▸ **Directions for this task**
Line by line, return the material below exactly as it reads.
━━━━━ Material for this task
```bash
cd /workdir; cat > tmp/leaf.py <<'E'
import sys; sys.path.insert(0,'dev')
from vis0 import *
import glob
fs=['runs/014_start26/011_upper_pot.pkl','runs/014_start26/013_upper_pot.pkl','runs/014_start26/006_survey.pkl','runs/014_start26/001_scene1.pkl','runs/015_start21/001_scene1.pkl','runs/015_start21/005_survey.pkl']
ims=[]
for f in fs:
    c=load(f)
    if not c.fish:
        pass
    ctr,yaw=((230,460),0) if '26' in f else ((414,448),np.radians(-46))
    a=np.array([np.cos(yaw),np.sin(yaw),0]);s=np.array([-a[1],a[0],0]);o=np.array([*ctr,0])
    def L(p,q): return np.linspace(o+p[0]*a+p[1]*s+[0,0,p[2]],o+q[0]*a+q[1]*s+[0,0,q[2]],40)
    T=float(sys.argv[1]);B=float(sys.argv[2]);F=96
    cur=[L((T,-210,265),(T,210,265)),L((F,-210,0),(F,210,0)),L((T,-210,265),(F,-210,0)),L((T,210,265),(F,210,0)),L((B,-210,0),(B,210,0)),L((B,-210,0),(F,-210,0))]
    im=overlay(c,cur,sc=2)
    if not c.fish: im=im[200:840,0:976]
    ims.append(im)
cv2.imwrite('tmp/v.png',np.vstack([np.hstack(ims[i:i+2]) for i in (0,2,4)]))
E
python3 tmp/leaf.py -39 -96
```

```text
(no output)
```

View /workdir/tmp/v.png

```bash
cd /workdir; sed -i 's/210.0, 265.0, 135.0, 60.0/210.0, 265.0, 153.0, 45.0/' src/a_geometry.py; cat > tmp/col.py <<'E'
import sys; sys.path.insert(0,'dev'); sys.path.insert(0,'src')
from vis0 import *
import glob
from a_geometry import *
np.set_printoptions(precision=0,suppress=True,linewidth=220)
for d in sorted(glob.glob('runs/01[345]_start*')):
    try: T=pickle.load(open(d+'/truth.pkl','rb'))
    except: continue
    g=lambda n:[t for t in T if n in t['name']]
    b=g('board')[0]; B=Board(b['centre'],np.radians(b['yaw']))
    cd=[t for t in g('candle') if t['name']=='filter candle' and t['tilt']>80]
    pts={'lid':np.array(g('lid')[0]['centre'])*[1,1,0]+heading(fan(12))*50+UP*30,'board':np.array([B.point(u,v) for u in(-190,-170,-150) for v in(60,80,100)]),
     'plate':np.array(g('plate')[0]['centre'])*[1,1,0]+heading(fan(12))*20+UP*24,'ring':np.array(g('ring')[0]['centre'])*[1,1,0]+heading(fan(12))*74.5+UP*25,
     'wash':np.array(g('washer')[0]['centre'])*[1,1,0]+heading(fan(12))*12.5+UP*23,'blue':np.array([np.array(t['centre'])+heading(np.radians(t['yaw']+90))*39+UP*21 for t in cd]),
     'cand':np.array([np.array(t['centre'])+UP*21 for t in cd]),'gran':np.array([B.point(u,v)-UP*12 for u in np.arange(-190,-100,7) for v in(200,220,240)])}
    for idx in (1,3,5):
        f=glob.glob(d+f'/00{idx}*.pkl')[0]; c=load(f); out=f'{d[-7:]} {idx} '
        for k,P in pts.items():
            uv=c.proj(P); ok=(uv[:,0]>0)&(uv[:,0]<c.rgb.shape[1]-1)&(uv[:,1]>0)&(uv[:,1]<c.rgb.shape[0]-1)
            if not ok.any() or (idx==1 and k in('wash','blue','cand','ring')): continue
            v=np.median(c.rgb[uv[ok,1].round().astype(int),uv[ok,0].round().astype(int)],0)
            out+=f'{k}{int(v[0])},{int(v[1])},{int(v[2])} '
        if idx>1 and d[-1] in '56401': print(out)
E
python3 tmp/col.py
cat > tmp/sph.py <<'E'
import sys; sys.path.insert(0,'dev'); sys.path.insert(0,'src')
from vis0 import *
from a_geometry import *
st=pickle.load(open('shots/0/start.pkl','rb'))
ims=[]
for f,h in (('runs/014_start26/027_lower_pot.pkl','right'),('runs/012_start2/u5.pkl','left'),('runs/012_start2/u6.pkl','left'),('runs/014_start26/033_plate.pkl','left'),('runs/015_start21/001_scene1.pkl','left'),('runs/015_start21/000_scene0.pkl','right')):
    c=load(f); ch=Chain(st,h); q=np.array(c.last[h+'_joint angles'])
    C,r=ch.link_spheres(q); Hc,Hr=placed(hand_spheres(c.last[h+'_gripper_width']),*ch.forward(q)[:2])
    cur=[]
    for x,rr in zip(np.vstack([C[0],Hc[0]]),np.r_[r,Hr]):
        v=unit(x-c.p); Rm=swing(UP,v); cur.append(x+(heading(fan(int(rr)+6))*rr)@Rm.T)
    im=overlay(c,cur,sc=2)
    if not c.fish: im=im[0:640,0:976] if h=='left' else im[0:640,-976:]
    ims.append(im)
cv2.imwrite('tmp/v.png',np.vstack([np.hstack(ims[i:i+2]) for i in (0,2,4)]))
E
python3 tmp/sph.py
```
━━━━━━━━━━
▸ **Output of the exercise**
```bash
cd /workdir; cat > tmp/leaf.py <<'E'
import sys; sys.path.insert(0,'dev')
from vis0 import *
import glob
fs=['runs/014_start26/011_upper_pot.pkl','runs/014_start26/013_upper_pot.pkl','runs/014_start26/006_survey.pkl','runs/014_start26/001_scene1.pkl','runs/015_start21/001_scene1.pkl','runs/015_start21/005_survey.pkl']
ims=[]
for f in fs:
    c=load(f)
    if not c.fish:
        pass
    ctr,yaw=((230,460),0) if '26' in f else ((414,448),np.radians(-46))
    a=np.array([np.cos(yaw),np.sin(yaw),0]);s=np.array([-a[1],a[0],0]);o=np.array([*ctr,0])
    def L(p,q): return np.linspace(o+p[0]*a+p[1]*s+[0,0,p[2]],o+q[0]*a+q[1]*s+[0,0,q[2]],40)
    T=float(sys.argv[1]);B=float(sys.argv[2]);F=96
    cur=[L((T,-210,265),(T,210,265)),L((F,-210,0),(F,210,0)),L((T,-210,265),(F,-210,0)),L((T,210,265),(F,210,0)),L((B,-210,0),(B,210,0)),L((B,-210,0),(F,-210,0))]
    im=overlay(c,cur,sc=2)
    if not c.fish: im=im[200:840,0:976]
    ims.append(im)
cv2.imwrite('tmp/v.png',np.vstack([np.hstack(ims[i:i+2]) for i in (0,2,4)]))
E
python3 tmp/leaf.py -39 -96
```

```text
(no output)
```

View /workdir/tmp/v.png

```bash
cd /workdir; sed -i 's/210.0, 265.0, 135.0, 60.0/210.0, 265.0, 153.0, 45.0/' src/a_geometry.py; cat > tmp/col.py <<'E'
import sys; sys.path.insert(0,'dev'); sys.path.insert(0,'src')
from vis0 import *
import glob
from a_geometry import *
np.set_printoptions(precision=0,suppress=True,linewidth=220)
for d in sorted(glob.glob('runs/01[345]_start*')):
    try: T=pickle.load(open(d+'/truth.pkl','rb'))
    except: continue
    g=lambda n:[t for t in T if n in t['name']]
    b=g('board')[0]; B=Board(b['centre'],np.radians(b['yaw']))
    cd=[t for t in g('candle') if t['name']=='filter candle' and t['tilt']>80]
    pts={'lid':np.array(g('lid')[0]['centre'])*[1,1,0]+heading(fan(12))*50+UP*30,'board':np.array([B.point(u,v) for u in(-190,-170,-150) for v in(60,80,100)]),
     'plate':np.array(g('plate')[0]['centre'])*[1,1,0]+heading(fan(12))*20+UP*24,'ring':np.array(g('ring')[0]['centre'])*[1,1,0]+heading(fan(12))*74.5+UP*25,
     'wash':np.array(g('washer')[0]['centre'])*[1,1,0]+heading(fan(12))*12.5+UP*23,'blue':np.array([np.array(t['centre'])+heading(np.radians(t['yaw']+90))*39+UP*21 for t in cd]),
     'cand':np.array([np.array(t['centre'])+UP*21 for t in cd]),'gran':np.array([B.point(u,v)-UP*12 for u in np.arange(-190,-100,7) for v in(200,220,240)])}
    for idx in (1,3,5):
        f=glob.glob(d+f'/00{idx}*.pkl')[0]; c=load(f); out=f'{d[-7:]} {idx} '
        for k,P in pts.items():
            uv=c.proj(P); ok=(uv[:,0]>0)&(uv[:,0]<c.rgb.shape[1]-1)&(uv[:,1]>0)&(uv[:,1]<c.rgb.shape[0]-1)
            if not ok.any() or (idx==1 and k in('wash','blue','cand','ring')): continue
            v=np.median(c.rgb[uv[ok,1].round().astype(int),uv[ok,0].round().astype(int)],0)
            out+=f'{k}{int(v[0])},{int(v[1])},{int(v[2])} '
        if idx>1 and d[-1] in '56401': print(out)
E
python3 tmp/col.py
cat > tmp/sph.py <<'E'
import sys; sys.path.insert(0,'dev'); sys.path.insert(0,'src')
from vis0 import *
from a_geometry import *
st=pickle.load(open('shots/0/start.pkl','rb'))
ims=[]
for f,h in (('runs/014_start26/027_lower_pot.pkl','right'),('runs/012_start2/u5.pkl','left'),('runs/012_start2/u6.pkl','left'),('runs/014_start26/033_plate.pkl','left'),('runs/015_start21/001_scene1.pkl','left'),('runs/015_start21/000_scene0.pkl','right')):
    c=load(f); ch=Chain(st,h); q=np.array(c.last[h+'_joint angles'])
    C,r=ch.link_spheres(q); Hc,Hr=placed(hand_spheres(c.last[h+'_gripper_width']),*ch.forward(q)[:2])
    cur=[]
    for x,rr in zip(np.vstack([C[0],Hc[0]]),np.r_[r,Hr]):
        v=unit(x-c.p); Rm=swing(UP,v); cur.append(x+(heading(fan(int(rr)+6))*rr)@Rm.T)
    im=overlay(c,cur,sc=2)
    if not c.fish: im=im[0:640,0:976] if h=='left' else im[0:640,-976:]
    ims.append(im)
cv2.imwrite('tmp/v.png',np.vstack([np.hstack(ims[i:i+2]) for i in (0,2,4)]))
E
python3 tmp/sph.py
```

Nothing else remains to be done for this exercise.